During a hearing Thursday, D.C. Superior Court Judge Craig Iscoe appointed a receiver to oversee the operation of the school, choosing Josh Kern, a former charter school leader who now runs a for-profit consulting firm.
Iscoe said there appear to have been “flagrant abuses” at the school, pointing to large bonuses that were paid to the three managers shortly before they left Options this summer to run their businesses full time.
“My goal is to keep the school running to provide educational services to the at-risk students, many of whom have disabilities,” Iscoe said. “Someone needs to be able to run that school to protect the students directly” and District taxpayers indirectly, he said.
The court’s appointment of a receiver comes days after D.C. Attorney General Irvin B. Nathan filed a civil complaint alleging a “pattern of self-dealing” at Options that led to exorbitant bonuses and the diversion of more than $3 million from the school since 2012.
The three ex-managers and their lawyer said Thursday they did nothing illegal and that no taxpayer money was misused.
“All of the supposed ‘improper’ transactions were disclosed, supported, and approved,” lawyer Pamela Marple wrote in a response to the complaint, arguing that the contracts in question went through the D.C. Public Charter School Board, which has oversight of the city’s 60 charters.
City officials have accused one of the board’s former top officials — Jeremy Williams, who was in charge of financial oversight — of aiding the alleged scheme. Troy W. Poole, Williams’s attorney, said his client did nothing wrong.
Marple accused the District’s lawyers of publicizing “hastily compiled and heated allegations” to build support for closing Options. She alleged that the charter board is seeking to take over the school’s valuable Capitol Hill building to draw in a national charter operator.
The school is “financially and programmatically sound” and has a $4 million surplus, Marple said in court. “The buses are running on time and the children are getting their services.”
The ex-managers agreed to void their contracts with Options because they felt it was in the best interest of the school’s students, said Paul Dalton, one of the ex-managers named in the legal complaint. Dalton has roles at both of the for-profit companies allegedly involved in the diversion of taxpayer dollars: Exceptional Education Management Corp. and Exceptional Education Services.
“We’ve spent our entire adult lives serving special education kids, and we felt we could best serve them by agreeing to the terms that we agreed to today,” Dalton said.

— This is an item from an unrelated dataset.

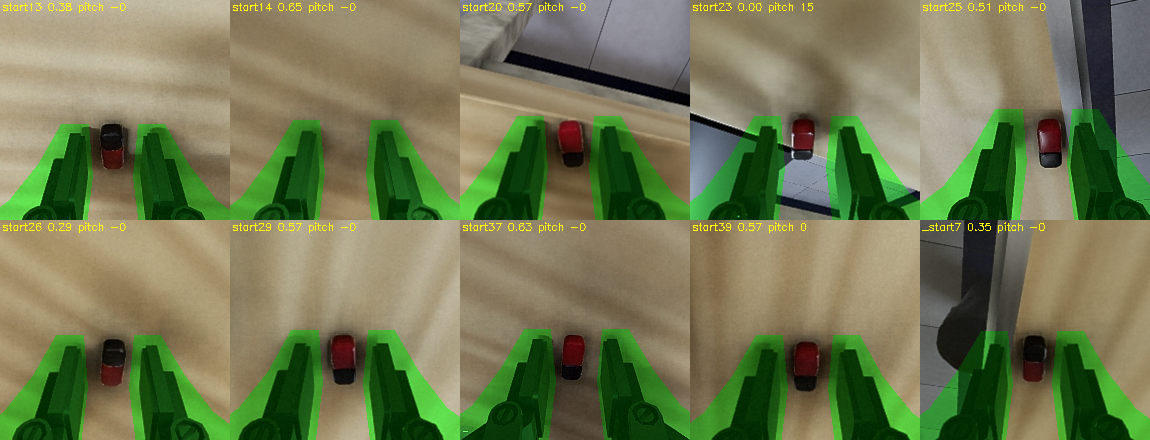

In February, Montgomery — who was then chief executive of Options — signed a $500,000 check from the school to EEMC, a company she founded. That transaction and others detailed in the complaint were “absolutely” legal, Dalton said, and the school reported the financial relationship to the charter board.
“All of the procedures were followed,” Dalton said, explaining that the money was meant to help the fledgling company get off the ground. “Every business has to have start-up expenses.”
The charter school board maintains that the former Options leaders did not report transactions through proper channels. The charter board, which can close schools for financial mismanagement, has said it plans to vote on initiating a process to close Options at its Oct. 16 meeting. Scott Pearson, the board’s executive director, said the board will consider postponing that vote.
Under the agreement reached Thursday, Options will pay Kern $300 per hour for up to 80 hours as he determines what needs to be done at Options.
Kern will then present a budget to the court for approval. Iscoe made it clear that he wants to ensure as many dollars as possible go to Options students instead of to for-profit firms.
Anthony Herman, a lawyer representing Options, said he understands that concern but that the task facing Kern is “monumental.” The cost of the receivership is likely to reach “well into six figures,” but that is a price that must be paid if the school is to have a chance of staying open, Herman said.
A second receiver, yet to be named, also will be appointed as early as next week to oversee the two for-profit companies that the ex-Options leaders founded. Company assets will be frozen in the meantime.
EEMC officials said they welcomed the outside oversight as a chance to clear their names and restore their reputations. “We look forward to an honest and transparent assessment, instead of unfounded allegations so often repeated this week,” the officials said in a statement.
Lawyers for the District initially sought to freeze the companies’ assets indefinitely as the case continues, but Marple argued that would cripple the companies’ ability to provide services to 20 other charter school clients.
A lawyer representing J.C. Hayward, who allegedly signed the lucrative contracts and approved the bonuses for former Options leaders in her role as chairwoman of the school’s board of trustees, said that she has done nothing wrong. Hayward has since stepped down from the board and was suspended from her role as a news anchor at WUSA (Channel 9) while the investigation continues.
“The bottom line is my client didn’t benefit one penny,” said Jeffrey Jacobovitz, who represents Hayward, adding that Hayward was not paid for her work as board chairwoman. She has “had a stellar reputation in the community for 41 years” and “was acting in good faith,” Jacobovitz said.
The District was not seeking any action Thursday against Hayward or Williams, the former chief financial officer of the charter school board.